DIVERSOS MODELOS ANTROPOLÓGICOS COMO FUNDAMENTO DE LA ACCIÓN EDUCATIVA y DEL PENSAMIENTO PEDAGÓGICO

En el presente capítulo vamos a examinar las principales concepciones antropológicas que se han desarrollado en la historia del pensamiento occidental, atendiendo de manera particular a los aspectos que más interés suscitan en orden a una caracterización del hombre como sujeto educando. B. Hamann (1992) señala tres modelos antropológicos clásicos: 1) la imagen occidental-cristiana del hombre; 2) la imagen dinamkista-biologista; y 3) la imagen del hombre subyacente en el marxismo. Junto a estas tres concepciones antropológicas (Menschenbilder) clásicas, Hamann reseña una serie de aportaciones contemporáneas a la comprensión de lo humano que revisten interés para la Antropología educativa.
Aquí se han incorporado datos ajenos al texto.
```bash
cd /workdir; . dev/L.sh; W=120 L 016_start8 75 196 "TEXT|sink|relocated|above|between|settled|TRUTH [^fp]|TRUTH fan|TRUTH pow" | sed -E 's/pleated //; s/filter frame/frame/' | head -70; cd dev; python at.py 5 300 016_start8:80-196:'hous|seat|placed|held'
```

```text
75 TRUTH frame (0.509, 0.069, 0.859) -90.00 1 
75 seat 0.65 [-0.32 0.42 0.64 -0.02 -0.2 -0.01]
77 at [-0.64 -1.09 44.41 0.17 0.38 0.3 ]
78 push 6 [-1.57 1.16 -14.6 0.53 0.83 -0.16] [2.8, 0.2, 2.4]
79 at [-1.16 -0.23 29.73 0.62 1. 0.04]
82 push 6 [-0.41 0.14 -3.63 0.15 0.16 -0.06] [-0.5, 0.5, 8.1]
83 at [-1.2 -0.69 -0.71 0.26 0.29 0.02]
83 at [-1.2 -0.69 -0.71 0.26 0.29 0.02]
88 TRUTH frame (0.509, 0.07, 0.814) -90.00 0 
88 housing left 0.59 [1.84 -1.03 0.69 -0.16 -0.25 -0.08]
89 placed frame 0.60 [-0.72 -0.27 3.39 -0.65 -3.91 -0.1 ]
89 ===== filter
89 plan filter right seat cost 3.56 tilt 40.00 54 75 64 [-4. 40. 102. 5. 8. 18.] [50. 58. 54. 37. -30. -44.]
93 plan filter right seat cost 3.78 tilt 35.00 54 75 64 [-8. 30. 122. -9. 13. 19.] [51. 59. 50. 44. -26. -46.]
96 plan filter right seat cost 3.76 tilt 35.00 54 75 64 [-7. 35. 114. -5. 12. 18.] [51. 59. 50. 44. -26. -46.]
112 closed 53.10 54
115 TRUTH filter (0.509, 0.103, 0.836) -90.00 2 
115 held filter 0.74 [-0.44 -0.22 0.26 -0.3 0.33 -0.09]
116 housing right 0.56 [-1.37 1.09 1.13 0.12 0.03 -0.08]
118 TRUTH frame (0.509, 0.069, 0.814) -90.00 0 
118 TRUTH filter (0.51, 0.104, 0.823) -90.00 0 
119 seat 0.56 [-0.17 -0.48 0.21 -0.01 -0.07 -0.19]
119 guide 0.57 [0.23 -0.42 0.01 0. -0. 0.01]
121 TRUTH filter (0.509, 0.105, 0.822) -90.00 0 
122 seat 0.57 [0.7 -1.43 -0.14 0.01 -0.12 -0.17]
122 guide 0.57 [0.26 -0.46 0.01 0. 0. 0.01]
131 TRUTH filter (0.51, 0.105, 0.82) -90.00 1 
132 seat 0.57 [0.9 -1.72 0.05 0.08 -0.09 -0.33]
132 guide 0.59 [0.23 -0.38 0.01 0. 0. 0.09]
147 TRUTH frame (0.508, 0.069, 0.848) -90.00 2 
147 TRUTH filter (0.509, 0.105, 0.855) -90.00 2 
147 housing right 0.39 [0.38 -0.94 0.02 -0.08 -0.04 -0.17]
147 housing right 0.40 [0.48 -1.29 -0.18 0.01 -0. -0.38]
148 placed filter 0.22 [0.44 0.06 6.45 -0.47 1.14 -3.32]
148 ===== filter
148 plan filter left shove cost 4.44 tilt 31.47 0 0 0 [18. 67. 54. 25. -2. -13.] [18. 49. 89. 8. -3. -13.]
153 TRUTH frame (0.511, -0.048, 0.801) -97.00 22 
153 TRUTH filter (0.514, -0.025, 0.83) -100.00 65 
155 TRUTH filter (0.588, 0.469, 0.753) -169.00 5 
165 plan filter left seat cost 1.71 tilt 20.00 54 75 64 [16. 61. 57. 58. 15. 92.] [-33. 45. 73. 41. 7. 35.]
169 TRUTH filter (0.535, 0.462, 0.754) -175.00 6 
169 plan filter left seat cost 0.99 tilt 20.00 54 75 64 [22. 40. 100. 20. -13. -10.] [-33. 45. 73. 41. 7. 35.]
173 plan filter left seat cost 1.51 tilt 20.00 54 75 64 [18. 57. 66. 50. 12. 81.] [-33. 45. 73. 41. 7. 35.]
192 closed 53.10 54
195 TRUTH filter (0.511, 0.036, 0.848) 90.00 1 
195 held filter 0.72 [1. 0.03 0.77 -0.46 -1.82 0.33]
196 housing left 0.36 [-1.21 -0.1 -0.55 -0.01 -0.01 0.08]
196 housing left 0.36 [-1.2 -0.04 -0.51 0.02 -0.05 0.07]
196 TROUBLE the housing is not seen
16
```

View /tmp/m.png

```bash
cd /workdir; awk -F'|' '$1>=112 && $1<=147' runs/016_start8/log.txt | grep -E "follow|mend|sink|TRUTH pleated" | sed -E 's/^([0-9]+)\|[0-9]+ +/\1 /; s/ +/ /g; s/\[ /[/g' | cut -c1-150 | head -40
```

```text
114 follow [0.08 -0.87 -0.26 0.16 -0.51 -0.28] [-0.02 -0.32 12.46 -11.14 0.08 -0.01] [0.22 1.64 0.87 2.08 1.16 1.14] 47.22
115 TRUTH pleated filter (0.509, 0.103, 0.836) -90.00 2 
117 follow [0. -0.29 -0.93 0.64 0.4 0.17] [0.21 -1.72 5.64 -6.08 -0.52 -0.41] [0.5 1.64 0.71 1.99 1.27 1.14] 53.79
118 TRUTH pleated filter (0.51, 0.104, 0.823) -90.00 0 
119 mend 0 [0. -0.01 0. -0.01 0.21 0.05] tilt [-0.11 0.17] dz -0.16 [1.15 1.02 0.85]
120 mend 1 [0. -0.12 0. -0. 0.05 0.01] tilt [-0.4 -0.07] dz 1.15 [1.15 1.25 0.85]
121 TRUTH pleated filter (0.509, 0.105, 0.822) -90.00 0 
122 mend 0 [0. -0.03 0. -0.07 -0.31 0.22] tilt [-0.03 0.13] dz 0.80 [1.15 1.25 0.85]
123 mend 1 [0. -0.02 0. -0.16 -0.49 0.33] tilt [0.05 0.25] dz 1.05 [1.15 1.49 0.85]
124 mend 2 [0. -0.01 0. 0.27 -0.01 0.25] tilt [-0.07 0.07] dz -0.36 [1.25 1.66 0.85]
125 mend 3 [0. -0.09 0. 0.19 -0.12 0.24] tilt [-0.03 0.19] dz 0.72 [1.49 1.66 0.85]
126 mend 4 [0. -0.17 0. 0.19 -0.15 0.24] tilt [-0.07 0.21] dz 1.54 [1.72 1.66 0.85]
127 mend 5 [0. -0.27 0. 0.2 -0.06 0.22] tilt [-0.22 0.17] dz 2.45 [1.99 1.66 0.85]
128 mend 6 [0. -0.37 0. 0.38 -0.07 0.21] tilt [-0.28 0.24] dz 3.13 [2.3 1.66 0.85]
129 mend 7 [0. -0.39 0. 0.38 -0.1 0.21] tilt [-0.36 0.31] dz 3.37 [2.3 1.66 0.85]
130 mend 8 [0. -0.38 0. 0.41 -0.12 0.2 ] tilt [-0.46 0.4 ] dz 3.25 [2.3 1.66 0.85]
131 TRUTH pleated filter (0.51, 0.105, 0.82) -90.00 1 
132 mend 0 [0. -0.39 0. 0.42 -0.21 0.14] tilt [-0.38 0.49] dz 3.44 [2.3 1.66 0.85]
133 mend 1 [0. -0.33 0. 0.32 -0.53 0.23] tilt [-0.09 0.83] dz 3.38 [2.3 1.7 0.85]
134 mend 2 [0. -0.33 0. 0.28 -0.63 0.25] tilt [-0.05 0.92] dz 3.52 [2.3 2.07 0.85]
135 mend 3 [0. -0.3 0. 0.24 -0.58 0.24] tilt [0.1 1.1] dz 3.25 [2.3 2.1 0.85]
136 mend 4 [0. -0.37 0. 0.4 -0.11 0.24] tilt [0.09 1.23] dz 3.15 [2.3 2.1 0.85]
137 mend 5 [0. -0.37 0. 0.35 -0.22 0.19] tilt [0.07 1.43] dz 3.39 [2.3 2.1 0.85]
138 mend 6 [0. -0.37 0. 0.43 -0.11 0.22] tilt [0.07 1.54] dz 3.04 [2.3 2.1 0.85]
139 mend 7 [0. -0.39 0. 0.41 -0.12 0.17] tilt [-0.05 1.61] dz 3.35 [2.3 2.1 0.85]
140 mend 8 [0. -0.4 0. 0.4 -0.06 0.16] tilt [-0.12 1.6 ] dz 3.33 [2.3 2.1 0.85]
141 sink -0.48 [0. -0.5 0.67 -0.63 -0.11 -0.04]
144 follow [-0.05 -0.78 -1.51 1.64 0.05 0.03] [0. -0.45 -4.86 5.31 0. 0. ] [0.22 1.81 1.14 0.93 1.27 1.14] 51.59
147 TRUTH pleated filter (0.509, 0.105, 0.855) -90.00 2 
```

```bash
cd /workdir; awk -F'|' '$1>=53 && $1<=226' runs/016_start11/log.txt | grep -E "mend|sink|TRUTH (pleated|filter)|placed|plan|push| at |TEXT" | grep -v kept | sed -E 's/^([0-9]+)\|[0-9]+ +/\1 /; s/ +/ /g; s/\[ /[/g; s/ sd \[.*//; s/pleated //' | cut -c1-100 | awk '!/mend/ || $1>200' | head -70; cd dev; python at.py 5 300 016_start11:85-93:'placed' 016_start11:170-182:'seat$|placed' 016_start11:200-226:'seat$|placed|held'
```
Seguiremos básicamente este esquema, incidiendo especialmente en los puntos de esas antropologías que de modo más relevante han contribuido a la configuración del pensamiento y la práctica educativa en nuestro entorno cultural. 1. El «horno sapiens» del Occidente cristiano En primer lugar nos ocupamos de la imagen del hombre que se configuró en la Grecia clásica, y los elementos que en esa concepción antropológica introdujo el cristianismo. En algunos aspectos se ve cierta continuidad entre los ingredientes pre-cristianos y la aportación del mensaje cristiano. Ambas fuentes dan lugar a una imagen del hombre que sustancialmente se puede caracterizar como homo sapiens. Sin embargo, en otros aspectos se ve cómo el cristianismo ha corregido casi radicalmente la antropología griega. Aun así, pese a que el cristianismo supone una auténtica novedad con respecto al planteamiento griego, sin embargo enraíza bien en él, arraiga en algunos elementos que ya habían sido pensados por la gran filosofía griega del período socrático. Sobre todo nos referiremos, como los representantes más destacados del pensamiento griego, a Platón y Aristóteles. La antropología de estos dos autores es la más seria y trabajada, y la que mayor influjo ha ejercido en la configuración del pensamiento occidental. (Se puede decir que, en la práctica, la historia de la filosofía en occidente ha consistido en replantear las cuestiones que estos dos filósofos ya plantearon).

Para el gran pensamiento griego, el hombre es un híbrido de materia y espíritu (cuerpo y alma). El primer problema se suscita -y ahí es donde se deja ver ya la disparidad de criterios entre la tradición platónica y la aristotélica- en el asunto de la unidad entre cuerpo y alma. Esa unidad es vista de manera diferente en la tradición que inaugura Platón -idealista- y en la tradición realista aristotélica.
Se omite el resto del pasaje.